Chapter 1
With a supreme effort, Michael Selwyn Barton opened one sensationally bloodshot eye.
In a series of weak, random twitches, it tried to focus on some of the pale, shadowy shapes within the room.
But the sad fact was, the images received on his retina could not be transmitted to what was left of his brain. The power simply wasn’t available. His eye, having performed well above the level that could be expected of any reasonable organ, closed again, pulsating rather violently, as his eyelashes met.
Even a man on a galloping something, though that would have been a rare event inside Mick’s tiny, lino-clad Soho office, could have seen he must have been happier at other times in his life.
A grubby string vest, faded British Film Institute underpants and black socks with holes in the toes were bad enough, but there must have been an additional destructive force in play.
There was.
The previous evening, there had been a celebration. Mick had downed three pints in an hour - and this was the apocalyptic result. It was, without doubt, his own fault. He didn’t normally drink sherry.

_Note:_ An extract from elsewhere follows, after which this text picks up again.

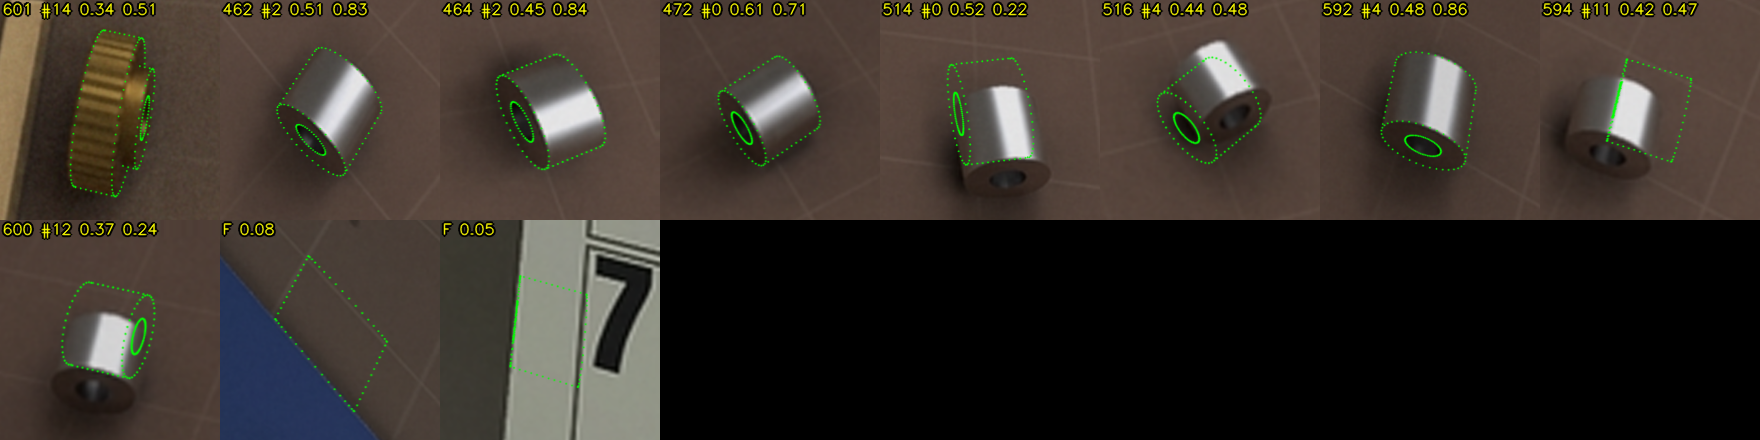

However, despite appearances, he was clinging to life. A few moments after the eyelid adventure, he began dreaming a pleasant dream, featuring beautiful, soft-focus images, probably shot on HDV Progressive, of the Dan Dare mobile which had once hung over his cot.
He snuggled his substantial bulk down into the office hammock, and moved to an even deeper comatose level. This was helped, no doubt, by the warmth generated as he began peeing gently, but steadily, into his unwashed, unloved underpants.
Directly below the hammock, was an old oak desk with a beautiful, antique, green leather embossed surface, across which, lay, face up, another body - pale, thin, semi-naked, unshaven and completely rigid. Partly-eaten slices of microwaved pizza were stuck to his bare chest, and the whole ensemble was finished off with Y-fronts that were too large and a pair of threadbare tartan slippers. If this body had not passed through death’s door, it had certainly been fumbling with the keys trying to find the keyhole.
Two things were immediately obvious. The body - which, on more formal occasions, was known as James Redfern Chartwell - had been poorly. And it had rolled over in the night. The clues were obvious - a multi-coloured selection of plastic-coated, paper clips attached to its face by a thin, encrusted layer of something nasty.
The hammock was obviously not designed to be peed into, and, after about twenty minutes, the cotton-polyester blend was breached. Steady drips of urine, no doubt with a similar composition to an illegal discharge from a secret Albanian nuclear facility, began to fall.
They fell through an atmosphere polluted by the unsavoury odour of regurgitated lamb vindaloo, stale alcohol and uncontrolled gaseous emissions, and began anointing the head of the body on the desk.
Neither of them stirred.
At least, not for another three hours.
It was around midday when, in a voice that came from the bottom of a deep well, Mick turned in his hammock and called out, ‘‘Ere Jim.’
There was no reply, but Mick was undeterred. There was important information to impart.
‘‘Ere Jim,’ he repeated. And, with as much dignity as he could muster, announced, ‘my scrotum smells of kippers.’
What was left of Jim’s intellect must have been stirred, because he responded. His voice sounded as though it came from a mouth stuffed with wet cardboard.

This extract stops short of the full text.